My next hypothesis is that some fine-tuning might help. But that would be a bunch of work to set up, even using a LoRA adapter.

eeue56 | 12 hours ago

Made an emoji programming language called Mojie. Complete with transpiling to Js, Python, or English, a playground, and an LSP. No AI involved. Managed to reuse most of the codebase from a stack-based language I made for a talk. I quite like it. But building it sent me down the path of "what if vibe coding produced an AST rather than actual code", so that's what I'm investigating this week. Quite excited about it, actually!

And in the meanwhile, I'm migrating to Codeberg. First migrated to Forgejo in my homelab, but next to actual Codeberg.

nick4 | 14 hours ago

Recovering from a vacation.
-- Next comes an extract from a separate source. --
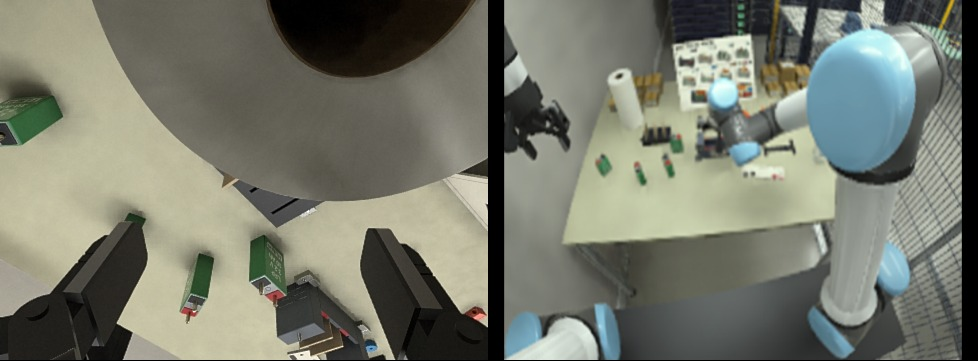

It was very fun, but I’m also glad to be home.

I haven’t had much time to code personal projects lately and I’m hopeful I’m gonna be able to find some time this week. I’m itching to code some again!

As for work, it’ll be helping out some more junior coworkers. I’m hoping I’ll be able to get them to try some more active roles in project planning. No better way to learn than to try doing something!

strongly-typed | 11 hours ago

Existential crisis as I experience inability to pay for my bills.

Also, working through Theorem Proving in Lean 4

slowerloris | 8 hours ago

Working on my game, and by extension, game engine. It's been a lot to learn, but struggling through new concepts has been a big part of the fun.

Working on the next iteration of my interactive multi-line search tool septum. This engineering pass is pretty close to done, next is a feature polish pass. The previous version (0.2.1) has been useful and stable enough I want to set up rolling release binaries in GitHub.

I'm experimenting with a Chinese-character incremental game.

Instead of letters or tiles, the basic units are radicals/components. The player places them on a 5x5 grid, and the game uses a small hanzi.csv dataset to detect valid characters formed by adjacent components.

The main design problem this week: if every component generates money, players may ignore character formation and just optimize raw income. So I'm trying to make completed characters act more like engines, while standalone components remain weak.

Prototype: https://www.chunqiuyiyu.com/hangrid/

trying to get assethoard.com's Arch package signed and pushed to the aur repository.

icefox | 13 hours ago

Working, hopefully productively, and playing with sdl3.

Also playing Fire Emblem 3 Houses, if my RSI allows.

mempko | 11 hours ago

Building a P2P client for my Abject project (https://abject.world). Right now if you want to run the client on the phone you have to host the server and client yourself somewhere. But since Abject already has P2P capabilities, I am transforming the client to a p2p one so you can run it at home and still access it on your phone from anywhere in the world.

vinipsmaker | 10 hours ago

I'm adding support for “member-macros” in my WIP language/compiler. The idea is that you can declare macros not only in global/local scopes, but also as belonging to some data structure and the macro is always expanded having the original object as a parameter.

Huh, for some reason this makes me think of Rust's "postfix member keyword" .await. I'd love to see an example of what you're describing!